Giving Thanks

 

Americans have celebrated the annual Thanksgiving holiday so long that it has become part of our national mythology. In fact, it has only been an official, national celebration since 1863, proclaimed by President Abraham Lincoln as a way of uniting a disheartened and divided country during the American Civil War.

Plimoth Plantation reenactment of the first Thanksgiving in 1621

 

The holiday itself has many roots, and interweaves Native American traditions of giving thanks for rich harvests  with Puritan ones of celebration a good harvest after hard years of travel, weather, and labor. The Puritan custom evolved into a New England custom of annual thanksgiving that was declared yearly in the Connecticut, Massachusetts, and Plymouth colonies and celebrated on a weekday to offer citizens an additional day of rest in their week.

 

 

 

 

By the eighteenth century (1700s), the family dinner table overshadowed the religious resonance of the event. As New England settlers moved further west, they took this custom with them.

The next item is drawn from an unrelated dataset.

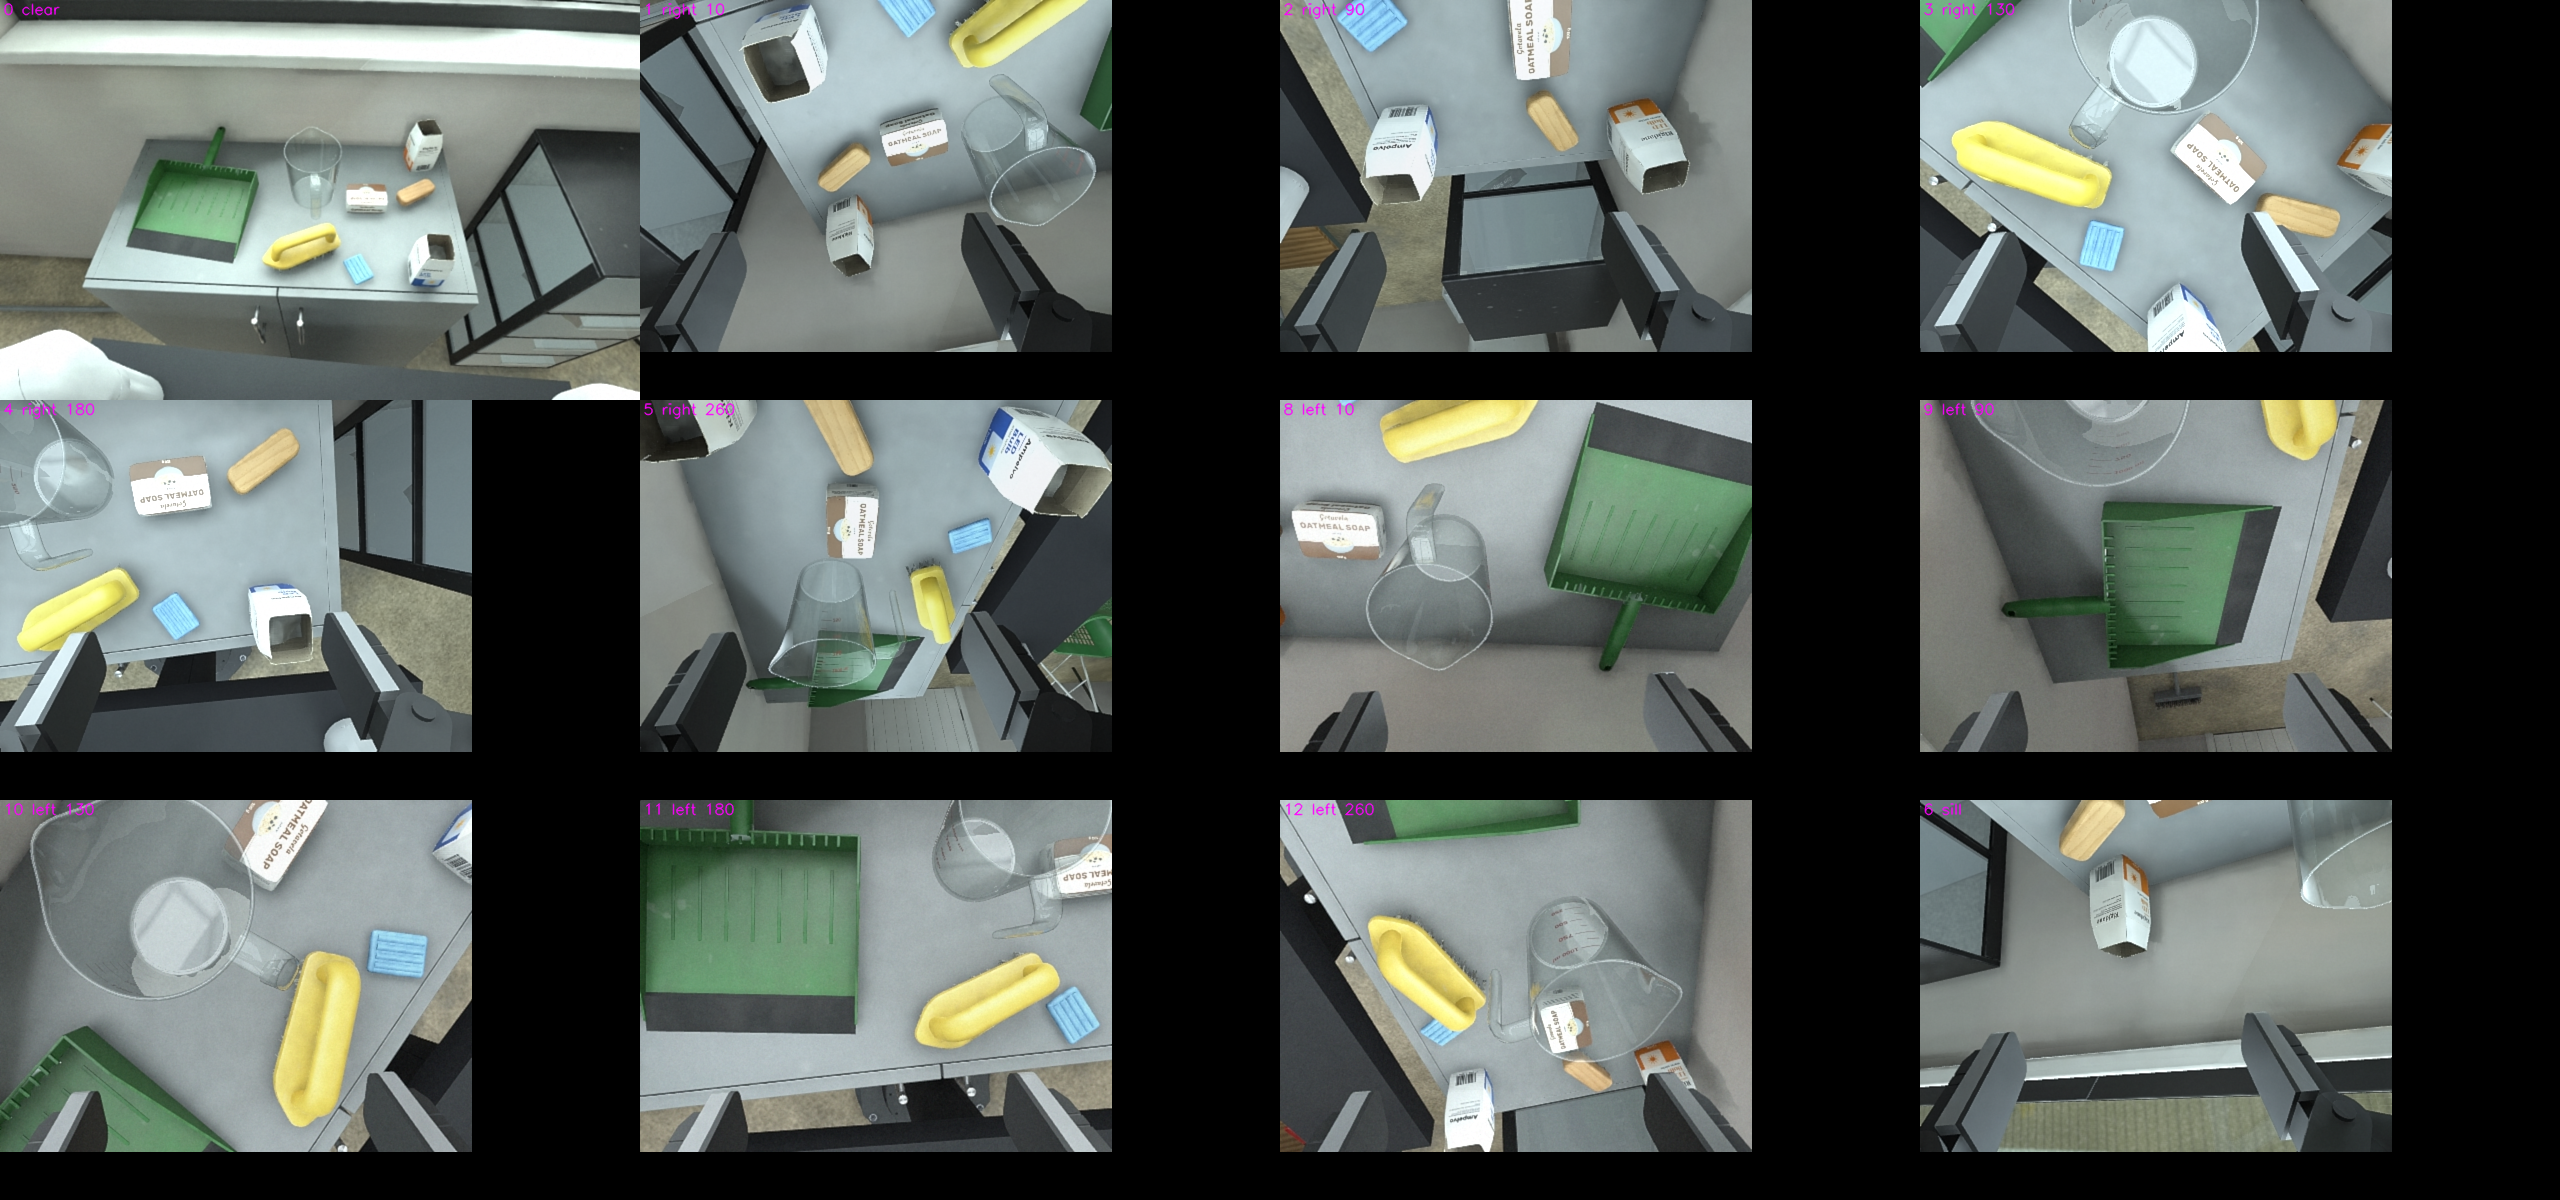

The Continental Congress declared a national day of Thanksgiving in 1777, as a solemn day of observance in the face of the difficulties of the Revolutionary War. George Washington, John Adams, and John Monroe declared such days sporadically during their presidencies, but the custom died out by the 1820s.

 

In 1827, a woman wrote a novel called Northwood: A Tale of New England, in which the family celebrated an annual Thanksgiving dinner. This became significant only after the author, Sarah Josepha Buell Hale, became the influential editor of a new kind of news source: the women’s magazine.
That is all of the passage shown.